Why It Matters
The Congressional Research Service has updated its foundational report on congressional management of Department of Defense (DOD) officers, arriving at a moment when the Trump administration is actively shrinking the ranks of the military's most senior leaders. The report, updated May 29, 2026, maps the statutory framework governing general and flag officers (GFO) and frames a set of questions Congress will have to answer as the executive branch moves faster than the law anticipated.
In the U.S. Constitution, as per the report, Congress holds constitutional authority to "make Rules for the Government and Regulation of the land and naval Forces," and the executive branch holds command authority. When those two powers pull in opposite directions over who leads the military and how many stars they wear, the statutory framework for general and flag officers becomes the rulebook both sides are fighting over.
The Big Picture
Secretary of Defense Peter Hegseth issued a memorandum on May 5, 2025, directing a minimum 20 percent reduction in four-star positions across the Active Component, a minimum 20 percent reduction of general officers in the National Guard, and an additional minimum 10 percent reduction tied to realignment of the Unified Command Plan.

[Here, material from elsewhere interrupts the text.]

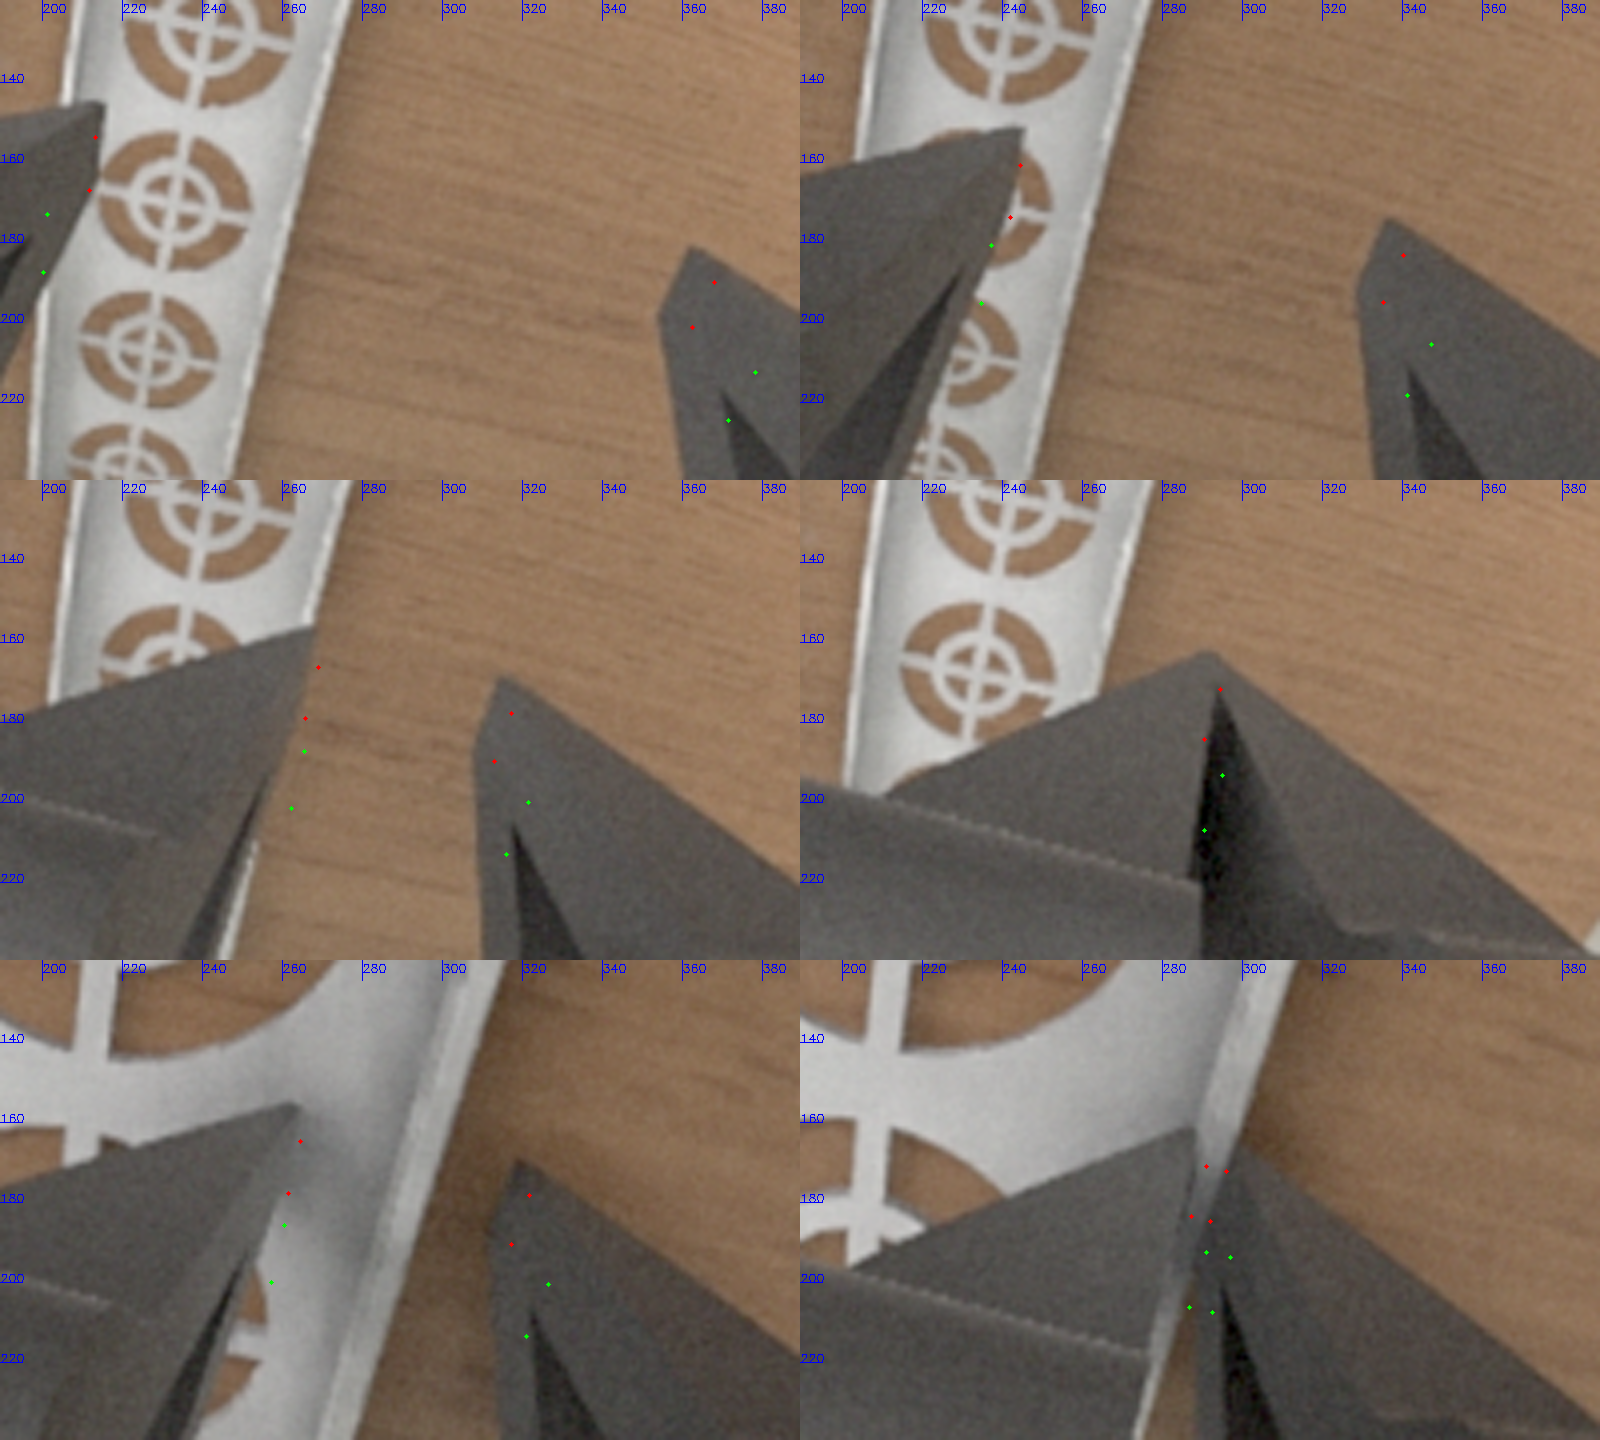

However, the Senate's advice and consent authority over officer nominations is not a procedural formality. For three-star and four-star positions, the President designates positions of "importance and responsibility" under 10 U.S.C. §601, but an officer only holds that grade if appointed by the President with Senate confirmation. That confirmation requirement is a structural brake on rapid reshuffling of the military's most senior ranks.
As of Sept. 30, 2025, there were 848 active-duty GFOs subject to statutory caps, nine below the maximum of 857 authorized by law. The statutory caps set maximums, not minimums, which means the executive branch has legal room to reduce below those ceilings. Hegseth's directive operates in that space.
The FY2026 National Defense Authorization Act made targeted adjustments to those caps, reflecting a congressional judgment about where the military is heading, not just where it has been.
Since 1965, the total active force has dropped by approximately 51.9 percent, from 2.66 million to 1.28 million personnel. Over the same period, the share of the force made up of GFOs increased by roughly 40 percent. In 1965, GFOs made up about one-twentieth of one percent of the total force. By 2024, they made up about one-fifteenth of one percent.
Critics of the growing GFO proportion make an argument for cost. A one-star Brigadier General or Rear Admiral (Lower Half) receives approximately $272,802 in Regular Military Compensation in 2026, while the highest ranking GFOs are expected to make approximately $296,539 per year.
Technological change adds another dimension, since modern weapons systems require fewer personnel to deliver greater firepower, which means a GFO may command a smaller headcount while overseeing forces of substantially greater lethality. The advent of space and cyber as operational domains has also created new commands, U.S. Space Force and U.S. Cyber Command among them, each requiring senior leadership structures.
Political Stakes
For the Administration
Hegseth's directive gives the administration significant room to act within existing law. Statutory caps are ceilings, and the executive branch has always had authority to operate below them. What the administration cannot do without congressional action is eliminate positions that are required by statute or downgrade positions whose grades are fixed in law.
The military officer confirmation process introduces a second constraint. Rapid installation of new four-star officers in restructured commands still requires Senate confirmation. That process is not easily accelerated, and a Senate that declines to confirm a nominee can effectively block a key appointment regardless of what the executive branch intends.
For Congress
The FY2026 NDAA added a notification requirement with direct relevance to the current moment. Under the amended 10 U.S.C. §§151 and 164(a), the President must notify Congress within five days of removing or transferring a member of the Joint Chiefs of Staff or a combatant commander, along with a statement of reasons.
The report lays out additional options Congress could consider: specifying tour durations for combatant commanders, requiring particular assignment histories for nominees, establishing service rotation requirements for combatant command assignments, or requiring presidential reports to Congress on certain GFO assignments outside the standard framework.
For the Public
The practical question is whether the military's senior leadership structure, built over decades of statutory accretion and executive practice, can be reshaped quickly without degrading the institutional knowledge and coalition relationships that GFOs carry. That question does not have a clean answer in the report, which presents both the efficiency arguments and the operational justifications without adjudicating between them.
The Bottom Line
The CRS report arrives as a reference document for a live dispute. The administration has the legal authority to reduce GFO numbers below statutory caps, while Congress has the authority to require notification, confirm or withhold confirmation of nominees, and legislate new constraints on how that reduction proceeds.
What neither branch has done yet is resolve the fundamental question the report poses: what is the right number of GFOs for the force the United States has today, and what criteria should drive that answer? The final list of positions targeted under Hegseth's directive remains unreleased. Until it is, Congress faces a choice the report describes plainly, whether to await further executive action or to move legislatively to shape the outcome.